A minimal starter kit with React, Redux, server side rendering with React-Router 4, hot reloading, and Webpack 2. 100% TypeScript.
https://universal-react-typescript.herokuapp.com
git clone https://github.com/lith-light-g/universal-react-redux-typescript-starter-kit.git <directory_name>
cd <directory_name>
npm install
npm start:dev
This will start the demo application available at http://localhost:3000 with Hot Module Replacement and hot reloading enabled. At this point you can delete the src/example
directory and you will get a blank page! (and a few errors you will have to fix 😔 in src/index.tsx
, src/reducer.ts
and src/routes.tsx
)
- react and react-dom - your favourite JavaScript library!
- react-hot-loader - used for hot reloading
- redux - store for the application state
- react-redux - use Redux with React
- typescript - your favourite language!
- webpack - module bundler
- react-router-dom - routing
- react-router-config - helpful for server side rendering
- express - used for server side rendering also serves the Webpack bundle
- awesome-typescript-loader - TypeScript loader for Webpack
- css-loader - CSS loader for Webpack
- style-loader - load CSS from the Webpack bundle
- extract-text-webpack-plugin - create a separate CSS file from your Webpack config
- isomorphic-fetch - allows fetch to be used server side
- serialize-javascript - allows to safely pass the redux state from the server to the client
- webpack-dev-middleware and webpack-hot-middleware - hot module replacement and serve the bundle
- ts-node - runs TypeScript code without compiling it in your file system
- tslint and tslint-react - TypeScript code linter
- postcss-loader and autoprefixer - adds vendor prefixes to your CSS code
- react-helmet - easily changes your head tag
- @types/<your_favourite_package> - type definitions for TypeScript
- cross-env - allows to set NODE_ENV on all platforms
And that's about it!
Most of the code is just the React/Redux application. The action creators and reducers are located in the src/example/modules
and src/modules
directories following the convention proposed here. The root reducer is located in src/reducer.ts
.
Everything that is server side is located in src/server.tsx
which has a single express
application that is responsible for serving the webpack bundle, HMR, and server side rendering.
You will see a lot of links but they just point to the relevant code or the relevant documentation. Sorry in advance!
ts-node
allows TypeScript to be executed without compiling it in the file system. It is used to start the dev server, to compile the webpack bundle, and/or the server application using only Webpack. It also allows us to have a Webpack config in TypeScript. The only JavaScript files we get are for the production environment when building the application.
In order to have everything in a single script without adding any extra package the scripts/build.ts
compiles the Webpack bundle and the server application. I recommend that you remove the TypeScript compilation at lines 16-39 and compile it via tsc
. Doing so will use tsconfig.json
and make things more consistent.
In your webpack config you can see that when not in production the following entries are added: react-hot-loader/patch
and webpack-hot-middleware/client
. Because of webpack.optimize.CommonsChunkPlugin
they'll be compiled into a separate JavaScript file that I named hot.js
.
In src/server.tsx
, when not in production we have webpack-dev-middleware
and webpack-hot-middleware
used by the only express
application. They're reponsible of compiling, serving the webpack bundle and hot module replacement.
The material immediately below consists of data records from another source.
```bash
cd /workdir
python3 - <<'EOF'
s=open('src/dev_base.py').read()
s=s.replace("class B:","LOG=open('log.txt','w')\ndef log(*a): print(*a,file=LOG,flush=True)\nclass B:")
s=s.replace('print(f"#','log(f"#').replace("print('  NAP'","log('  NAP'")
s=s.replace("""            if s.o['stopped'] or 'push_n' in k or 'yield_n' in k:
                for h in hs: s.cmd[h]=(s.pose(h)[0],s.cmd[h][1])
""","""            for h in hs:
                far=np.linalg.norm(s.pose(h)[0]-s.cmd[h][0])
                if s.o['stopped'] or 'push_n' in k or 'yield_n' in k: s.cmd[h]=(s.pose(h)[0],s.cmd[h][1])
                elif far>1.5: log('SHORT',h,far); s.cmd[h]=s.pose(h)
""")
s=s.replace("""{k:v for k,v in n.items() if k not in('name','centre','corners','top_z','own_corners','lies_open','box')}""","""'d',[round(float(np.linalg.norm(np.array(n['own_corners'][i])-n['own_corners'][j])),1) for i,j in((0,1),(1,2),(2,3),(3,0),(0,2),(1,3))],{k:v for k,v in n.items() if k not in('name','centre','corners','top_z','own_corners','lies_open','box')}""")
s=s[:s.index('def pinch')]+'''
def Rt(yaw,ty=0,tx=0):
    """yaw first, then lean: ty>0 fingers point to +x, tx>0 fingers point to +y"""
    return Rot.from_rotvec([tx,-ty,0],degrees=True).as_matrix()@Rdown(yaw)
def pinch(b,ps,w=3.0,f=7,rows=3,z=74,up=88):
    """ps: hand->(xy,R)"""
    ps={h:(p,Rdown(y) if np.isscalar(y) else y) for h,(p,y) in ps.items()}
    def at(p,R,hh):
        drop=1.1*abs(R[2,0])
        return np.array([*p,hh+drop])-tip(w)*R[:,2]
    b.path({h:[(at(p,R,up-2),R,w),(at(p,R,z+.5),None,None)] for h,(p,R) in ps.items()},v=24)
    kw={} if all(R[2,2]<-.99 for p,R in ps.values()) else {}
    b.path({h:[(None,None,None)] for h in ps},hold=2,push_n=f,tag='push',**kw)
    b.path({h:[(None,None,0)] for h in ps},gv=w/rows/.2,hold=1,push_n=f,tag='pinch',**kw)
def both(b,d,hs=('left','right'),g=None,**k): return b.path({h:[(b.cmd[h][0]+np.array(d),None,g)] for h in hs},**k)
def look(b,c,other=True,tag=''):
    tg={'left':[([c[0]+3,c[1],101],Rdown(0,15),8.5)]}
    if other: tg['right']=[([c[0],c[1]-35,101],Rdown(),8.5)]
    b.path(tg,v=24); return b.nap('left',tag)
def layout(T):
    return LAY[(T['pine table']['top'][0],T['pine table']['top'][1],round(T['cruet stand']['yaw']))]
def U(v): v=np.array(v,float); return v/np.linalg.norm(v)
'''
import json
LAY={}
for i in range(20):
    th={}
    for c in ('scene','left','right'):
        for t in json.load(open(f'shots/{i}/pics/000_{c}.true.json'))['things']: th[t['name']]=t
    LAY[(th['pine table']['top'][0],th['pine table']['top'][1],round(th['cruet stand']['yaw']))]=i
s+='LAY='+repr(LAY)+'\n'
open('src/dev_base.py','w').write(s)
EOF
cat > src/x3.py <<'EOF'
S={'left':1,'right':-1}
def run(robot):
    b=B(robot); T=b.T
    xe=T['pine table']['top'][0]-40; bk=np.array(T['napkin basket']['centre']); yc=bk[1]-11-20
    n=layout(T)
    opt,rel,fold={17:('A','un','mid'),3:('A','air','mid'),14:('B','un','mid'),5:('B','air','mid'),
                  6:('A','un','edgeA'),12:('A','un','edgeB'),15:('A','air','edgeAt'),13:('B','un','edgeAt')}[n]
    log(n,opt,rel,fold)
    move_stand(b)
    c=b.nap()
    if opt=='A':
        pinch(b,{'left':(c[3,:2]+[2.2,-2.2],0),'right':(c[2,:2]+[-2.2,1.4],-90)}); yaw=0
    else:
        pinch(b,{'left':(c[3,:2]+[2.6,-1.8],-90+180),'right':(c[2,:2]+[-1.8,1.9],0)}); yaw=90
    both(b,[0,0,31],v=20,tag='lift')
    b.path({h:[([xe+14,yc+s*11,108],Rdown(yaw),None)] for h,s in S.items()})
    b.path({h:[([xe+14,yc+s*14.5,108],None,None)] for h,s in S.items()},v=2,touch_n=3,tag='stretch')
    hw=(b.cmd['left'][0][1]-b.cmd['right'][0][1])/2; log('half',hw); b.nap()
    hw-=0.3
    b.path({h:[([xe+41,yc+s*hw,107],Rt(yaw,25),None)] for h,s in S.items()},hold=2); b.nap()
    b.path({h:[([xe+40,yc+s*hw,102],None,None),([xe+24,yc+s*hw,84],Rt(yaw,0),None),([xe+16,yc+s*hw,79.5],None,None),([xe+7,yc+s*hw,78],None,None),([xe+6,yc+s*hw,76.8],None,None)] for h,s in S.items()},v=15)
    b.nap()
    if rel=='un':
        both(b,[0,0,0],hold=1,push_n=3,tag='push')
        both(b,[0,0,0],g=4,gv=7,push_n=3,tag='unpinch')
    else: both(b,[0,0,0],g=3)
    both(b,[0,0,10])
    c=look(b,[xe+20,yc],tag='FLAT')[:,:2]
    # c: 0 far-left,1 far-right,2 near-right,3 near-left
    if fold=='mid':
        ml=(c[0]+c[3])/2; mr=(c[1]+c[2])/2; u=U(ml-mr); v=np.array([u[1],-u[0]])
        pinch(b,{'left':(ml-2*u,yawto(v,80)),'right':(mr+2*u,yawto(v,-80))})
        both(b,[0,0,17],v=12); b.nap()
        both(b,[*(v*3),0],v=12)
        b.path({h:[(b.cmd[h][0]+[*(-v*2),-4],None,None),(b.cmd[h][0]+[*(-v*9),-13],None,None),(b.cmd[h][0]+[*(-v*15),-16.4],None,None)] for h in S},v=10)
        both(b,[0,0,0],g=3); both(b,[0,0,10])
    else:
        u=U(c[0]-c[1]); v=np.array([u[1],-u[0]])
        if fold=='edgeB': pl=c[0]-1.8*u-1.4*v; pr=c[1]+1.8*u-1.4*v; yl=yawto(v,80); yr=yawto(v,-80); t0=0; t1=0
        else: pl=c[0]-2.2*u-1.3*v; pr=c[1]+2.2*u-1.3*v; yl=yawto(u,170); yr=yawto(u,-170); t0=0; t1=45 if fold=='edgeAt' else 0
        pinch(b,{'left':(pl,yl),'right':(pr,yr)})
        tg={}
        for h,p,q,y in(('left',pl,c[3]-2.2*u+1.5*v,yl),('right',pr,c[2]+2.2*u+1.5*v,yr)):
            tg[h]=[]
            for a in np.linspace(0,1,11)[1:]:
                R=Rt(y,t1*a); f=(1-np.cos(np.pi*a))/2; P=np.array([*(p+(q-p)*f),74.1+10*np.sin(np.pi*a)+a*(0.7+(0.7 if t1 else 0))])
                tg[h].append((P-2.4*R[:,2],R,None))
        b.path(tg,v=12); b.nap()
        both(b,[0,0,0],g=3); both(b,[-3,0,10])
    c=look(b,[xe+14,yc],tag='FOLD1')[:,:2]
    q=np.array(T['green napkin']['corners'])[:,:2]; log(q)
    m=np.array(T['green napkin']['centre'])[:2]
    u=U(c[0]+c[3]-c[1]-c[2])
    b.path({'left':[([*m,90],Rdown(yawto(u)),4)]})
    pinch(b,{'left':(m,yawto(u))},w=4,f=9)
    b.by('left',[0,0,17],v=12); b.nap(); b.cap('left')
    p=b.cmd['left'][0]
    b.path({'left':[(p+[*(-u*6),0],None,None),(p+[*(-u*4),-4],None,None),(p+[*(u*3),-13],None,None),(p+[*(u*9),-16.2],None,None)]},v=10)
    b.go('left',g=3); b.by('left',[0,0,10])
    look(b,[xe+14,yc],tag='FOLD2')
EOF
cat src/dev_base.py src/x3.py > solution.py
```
Then finally in src/index.tsx
you will see:
if (module.hot) {
module.hot.accept("./routes", () => {
const App: any = require("./routes").default;
render(App);
});
}
This is what will be called whenever your webpack bundle is updated. This will re-render your application with the changes.
In production we use a separate CSS file that we get thanks to extract-text-webpack-plugin
. It allows us to send the CSS from a simple link
tag rather than via the bundle avoiding having to wait for the bundle to load.
However, since the HMR updates the bundle it wouldn't reflect your style changes if you used a separate CSS file so we use style-loader
in development in order to enable hot reloading with CSS.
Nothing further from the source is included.